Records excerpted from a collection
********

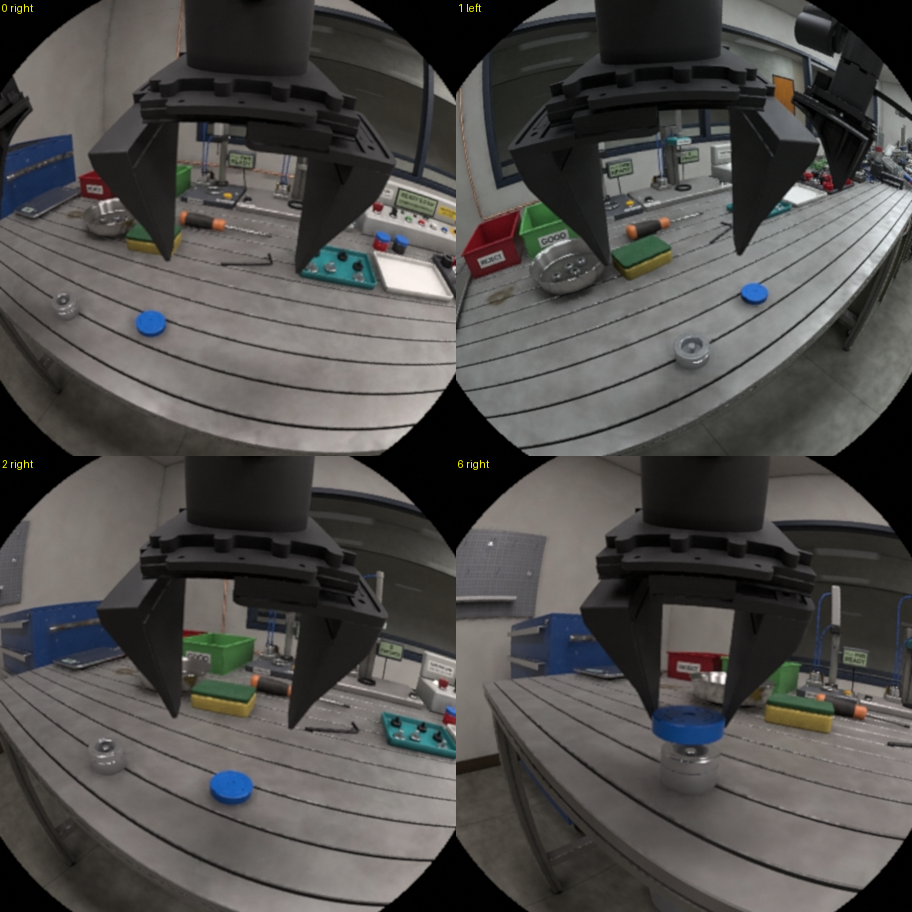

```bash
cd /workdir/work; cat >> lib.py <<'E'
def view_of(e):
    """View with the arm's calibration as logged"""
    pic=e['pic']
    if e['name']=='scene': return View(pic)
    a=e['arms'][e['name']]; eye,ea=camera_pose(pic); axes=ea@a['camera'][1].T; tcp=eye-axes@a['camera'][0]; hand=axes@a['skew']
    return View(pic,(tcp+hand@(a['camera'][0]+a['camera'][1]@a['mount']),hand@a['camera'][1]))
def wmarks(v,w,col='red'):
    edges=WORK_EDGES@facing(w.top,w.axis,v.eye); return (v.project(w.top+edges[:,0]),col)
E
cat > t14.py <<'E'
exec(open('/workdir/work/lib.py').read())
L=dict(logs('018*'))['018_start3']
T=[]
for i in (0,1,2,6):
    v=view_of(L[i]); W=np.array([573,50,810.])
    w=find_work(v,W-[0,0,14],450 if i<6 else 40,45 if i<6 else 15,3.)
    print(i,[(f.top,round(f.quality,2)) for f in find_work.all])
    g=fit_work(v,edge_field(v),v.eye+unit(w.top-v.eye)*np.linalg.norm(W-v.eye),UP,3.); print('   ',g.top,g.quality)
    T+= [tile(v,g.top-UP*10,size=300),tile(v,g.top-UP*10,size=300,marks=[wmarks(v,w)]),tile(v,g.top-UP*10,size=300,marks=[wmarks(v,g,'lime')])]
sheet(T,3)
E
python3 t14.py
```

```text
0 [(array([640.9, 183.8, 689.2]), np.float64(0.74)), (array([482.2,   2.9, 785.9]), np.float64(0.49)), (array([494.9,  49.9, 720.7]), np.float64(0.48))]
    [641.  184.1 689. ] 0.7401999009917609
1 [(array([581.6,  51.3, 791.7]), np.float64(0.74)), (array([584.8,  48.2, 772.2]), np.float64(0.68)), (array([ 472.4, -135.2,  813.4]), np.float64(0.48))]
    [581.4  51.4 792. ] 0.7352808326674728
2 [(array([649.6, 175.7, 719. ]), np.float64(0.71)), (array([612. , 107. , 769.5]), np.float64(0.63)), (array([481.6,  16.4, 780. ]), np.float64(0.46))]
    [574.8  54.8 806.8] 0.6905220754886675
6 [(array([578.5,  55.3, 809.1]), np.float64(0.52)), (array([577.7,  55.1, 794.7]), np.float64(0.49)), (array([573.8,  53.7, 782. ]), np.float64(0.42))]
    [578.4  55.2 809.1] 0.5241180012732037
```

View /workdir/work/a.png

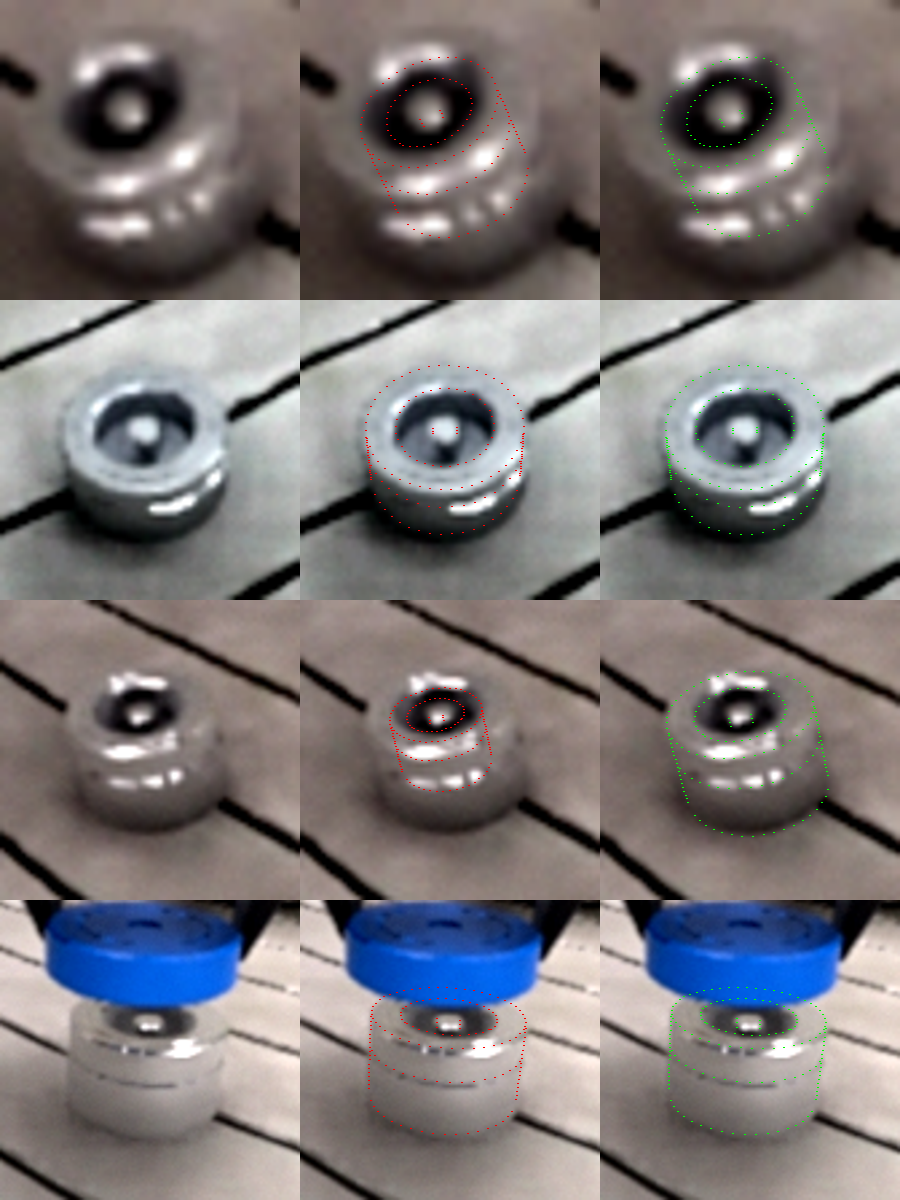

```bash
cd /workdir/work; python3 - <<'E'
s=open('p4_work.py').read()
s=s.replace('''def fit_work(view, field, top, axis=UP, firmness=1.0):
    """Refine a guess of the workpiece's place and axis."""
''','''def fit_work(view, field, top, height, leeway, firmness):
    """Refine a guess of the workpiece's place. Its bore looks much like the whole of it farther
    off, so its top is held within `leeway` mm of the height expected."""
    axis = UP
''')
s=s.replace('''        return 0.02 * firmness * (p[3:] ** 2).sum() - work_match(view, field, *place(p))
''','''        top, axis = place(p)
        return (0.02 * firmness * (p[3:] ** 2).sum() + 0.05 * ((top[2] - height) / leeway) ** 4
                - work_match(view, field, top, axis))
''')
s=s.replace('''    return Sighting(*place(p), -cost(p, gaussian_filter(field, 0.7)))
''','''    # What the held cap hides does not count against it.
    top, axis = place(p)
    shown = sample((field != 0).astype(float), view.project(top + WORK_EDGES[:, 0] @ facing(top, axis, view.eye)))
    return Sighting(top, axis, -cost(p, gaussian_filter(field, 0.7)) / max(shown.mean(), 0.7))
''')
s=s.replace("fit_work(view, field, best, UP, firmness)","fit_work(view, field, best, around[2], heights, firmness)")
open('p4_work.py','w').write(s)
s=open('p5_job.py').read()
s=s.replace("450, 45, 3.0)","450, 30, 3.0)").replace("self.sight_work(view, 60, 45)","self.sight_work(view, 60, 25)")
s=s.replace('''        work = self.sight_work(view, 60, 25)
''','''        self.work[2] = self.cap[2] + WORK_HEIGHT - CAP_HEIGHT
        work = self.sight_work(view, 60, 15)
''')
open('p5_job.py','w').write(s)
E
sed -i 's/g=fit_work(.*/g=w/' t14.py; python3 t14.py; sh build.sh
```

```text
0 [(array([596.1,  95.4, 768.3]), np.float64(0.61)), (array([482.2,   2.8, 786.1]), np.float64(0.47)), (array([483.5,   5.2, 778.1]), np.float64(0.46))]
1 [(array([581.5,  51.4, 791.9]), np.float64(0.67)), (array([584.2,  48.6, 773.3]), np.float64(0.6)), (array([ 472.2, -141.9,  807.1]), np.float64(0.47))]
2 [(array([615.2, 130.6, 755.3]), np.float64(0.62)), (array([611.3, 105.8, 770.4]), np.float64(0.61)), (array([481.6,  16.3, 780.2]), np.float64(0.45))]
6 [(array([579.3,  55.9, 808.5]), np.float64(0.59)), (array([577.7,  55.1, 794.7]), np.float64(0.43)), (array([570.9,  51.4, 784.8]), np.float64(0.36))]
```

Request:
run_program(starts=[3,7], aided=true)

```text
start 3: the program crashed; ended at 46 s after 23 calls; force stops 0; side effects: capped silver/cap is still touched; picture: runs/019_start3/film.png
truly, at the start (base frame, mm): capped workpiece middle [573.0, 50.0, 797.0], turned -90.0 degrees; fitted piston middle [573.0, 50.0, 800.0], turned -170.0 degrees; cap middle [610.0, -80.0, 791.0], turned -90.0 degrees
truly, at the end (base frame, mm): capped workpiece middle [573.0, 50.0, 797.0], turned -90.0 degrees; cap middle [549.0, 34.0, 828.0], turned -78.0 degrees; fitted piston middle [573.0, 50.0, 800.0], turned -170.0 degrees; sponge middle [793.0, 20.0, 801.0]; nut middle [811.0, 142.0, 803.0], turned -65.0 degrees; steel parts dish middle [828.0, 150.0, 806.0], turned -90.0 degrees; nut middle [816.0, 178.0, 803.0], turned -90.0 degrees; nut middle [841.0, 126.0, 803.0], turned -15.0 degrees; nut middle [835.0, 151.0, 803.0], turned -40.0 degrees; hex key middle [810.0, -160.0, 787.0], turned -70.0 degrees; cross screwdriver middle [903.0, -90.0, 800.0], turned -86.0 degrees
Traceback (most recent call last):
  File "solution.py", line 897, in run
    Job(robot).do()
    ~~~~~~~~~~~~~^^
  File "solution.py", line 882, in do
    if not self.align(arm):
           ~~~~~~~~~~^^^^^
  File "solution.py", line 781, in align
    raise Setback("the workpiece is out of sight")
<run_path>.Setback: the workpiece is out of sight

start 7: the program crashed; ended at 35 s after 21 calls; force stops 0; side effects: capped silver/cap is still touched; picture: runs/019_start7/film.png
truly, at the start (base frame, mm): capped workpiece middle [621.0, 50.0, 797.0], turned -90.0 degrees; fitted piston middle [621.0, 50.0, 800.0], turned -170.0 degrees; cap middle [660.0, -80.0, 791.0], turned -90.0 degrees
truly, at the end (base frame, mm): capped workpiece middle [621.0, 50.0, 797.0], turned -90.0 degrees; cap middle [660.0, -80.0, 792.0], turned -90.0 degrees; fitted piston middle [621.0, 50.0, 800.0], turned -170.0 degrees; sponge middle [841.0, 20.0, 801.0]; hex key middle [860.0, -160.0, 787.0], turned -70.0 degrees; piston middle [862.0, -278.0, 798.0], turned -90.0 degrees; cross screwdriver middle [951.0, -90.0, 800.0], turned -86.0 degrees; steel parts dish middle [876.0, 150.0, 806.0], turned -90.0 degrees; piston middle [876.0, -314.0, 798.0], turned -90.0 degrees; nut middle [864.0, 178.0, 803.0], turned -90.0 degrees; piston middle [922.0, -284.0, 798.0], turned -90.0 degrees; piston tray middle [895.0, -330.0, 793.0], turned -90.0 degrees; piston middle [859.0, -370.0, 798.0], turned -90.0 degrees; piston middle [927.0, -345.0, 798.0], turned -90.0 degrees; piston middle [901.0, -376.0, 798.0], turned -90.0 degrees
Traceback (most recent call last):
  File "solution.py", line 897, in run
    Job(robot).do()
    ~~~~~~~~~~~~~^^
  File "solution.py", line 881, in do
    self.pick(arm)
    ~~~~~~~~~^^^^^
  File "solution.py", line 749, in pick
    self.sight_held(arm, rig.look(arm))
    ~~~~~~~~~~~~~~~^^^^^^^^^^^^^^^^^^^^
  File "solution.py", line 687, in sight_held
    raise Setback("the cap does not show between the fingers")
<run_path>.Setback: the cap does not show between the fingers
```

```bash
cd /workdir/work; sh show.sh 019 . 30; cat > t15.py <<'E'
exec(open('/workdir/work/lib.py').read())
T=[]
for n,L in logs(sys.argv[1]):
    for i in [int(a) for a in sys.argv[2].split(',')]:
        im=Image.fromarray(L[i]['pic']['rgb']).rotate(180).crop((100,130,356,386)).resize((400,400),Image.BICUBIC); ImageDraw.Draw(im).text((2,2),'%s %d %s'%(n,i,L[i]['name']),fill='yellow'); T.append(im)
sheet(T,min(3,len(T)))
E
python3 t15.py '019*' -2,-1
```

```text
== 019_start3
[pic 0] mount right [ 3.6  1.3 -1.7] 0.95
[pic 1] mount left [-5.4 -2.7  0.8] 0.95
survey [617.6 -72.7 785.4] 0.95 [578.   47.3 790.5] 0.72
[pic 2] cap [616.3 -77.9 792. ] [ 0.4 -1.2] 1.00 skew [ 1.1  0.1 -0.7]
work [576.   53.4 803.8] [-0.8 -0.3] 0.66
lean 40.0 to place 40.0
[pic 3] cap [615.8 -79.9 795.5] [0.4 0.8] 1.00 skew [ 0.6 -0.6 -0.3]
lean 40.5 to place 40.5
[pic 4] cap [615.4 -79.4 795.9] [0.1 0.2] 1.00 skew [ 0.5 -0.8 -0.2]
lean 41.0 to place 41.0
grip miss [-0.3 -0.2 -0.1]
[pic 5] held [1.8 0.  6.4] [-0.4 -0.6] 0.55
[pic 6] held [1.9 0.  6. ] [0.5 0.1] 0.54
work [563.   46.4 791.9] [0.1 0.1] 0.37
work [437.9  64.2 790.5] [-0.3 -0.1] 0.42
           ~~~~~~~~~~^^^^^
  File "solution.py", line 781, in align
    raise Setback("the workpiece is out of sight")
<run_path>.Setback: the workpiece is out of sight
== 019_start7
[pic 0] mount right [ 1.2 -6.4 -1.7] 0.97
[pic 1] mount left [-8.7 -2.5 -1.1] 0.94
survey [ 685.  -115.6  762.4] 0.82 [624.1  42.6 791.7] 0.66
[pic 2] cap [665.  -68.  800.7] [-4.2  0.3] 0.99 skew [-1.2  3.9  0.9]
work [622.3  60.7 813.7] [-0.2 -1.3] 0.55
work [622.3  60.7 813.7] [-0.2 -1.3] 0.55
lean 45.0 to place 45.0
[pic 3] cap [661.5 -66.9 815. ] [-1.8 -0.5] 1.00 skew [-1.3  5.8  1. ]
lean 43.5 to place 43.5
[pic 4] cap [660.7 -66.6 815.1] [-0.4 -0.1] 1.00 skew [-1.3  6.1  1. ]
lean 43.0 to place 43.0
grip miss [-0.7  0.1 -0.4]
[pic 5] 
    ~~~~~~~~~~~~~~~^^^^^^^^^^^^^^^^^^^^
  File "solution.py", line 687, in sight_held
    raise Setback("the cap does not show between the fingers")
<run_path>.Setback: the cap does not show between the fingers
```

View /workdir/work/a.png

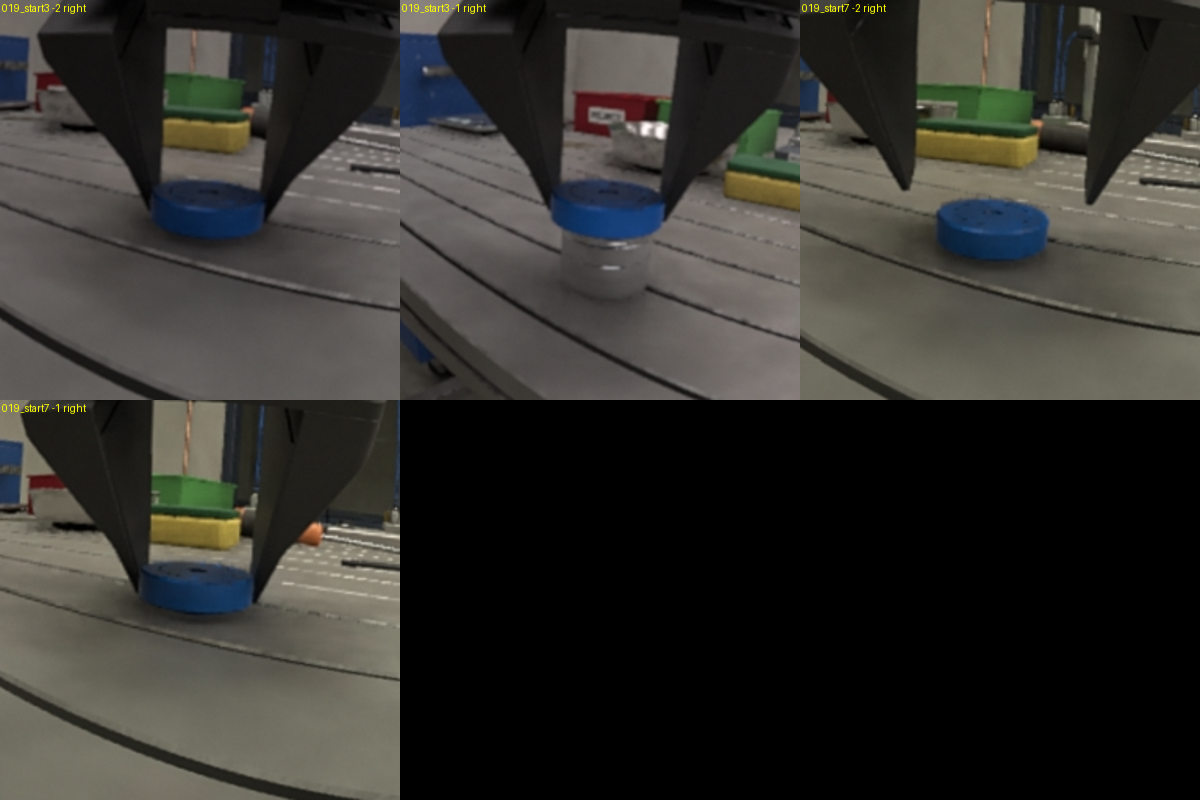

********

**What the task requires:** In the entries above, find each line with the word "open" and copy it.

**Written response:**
exec(open('/workdir/work/lib.py').read())
s=open('p4_work.py').read()
open('p4_work.py','w').write(s)
s=open('p5_job.py').read()
open('p5_job.py','w').write(s)
exec(open('/workdir/work/lib.py').read())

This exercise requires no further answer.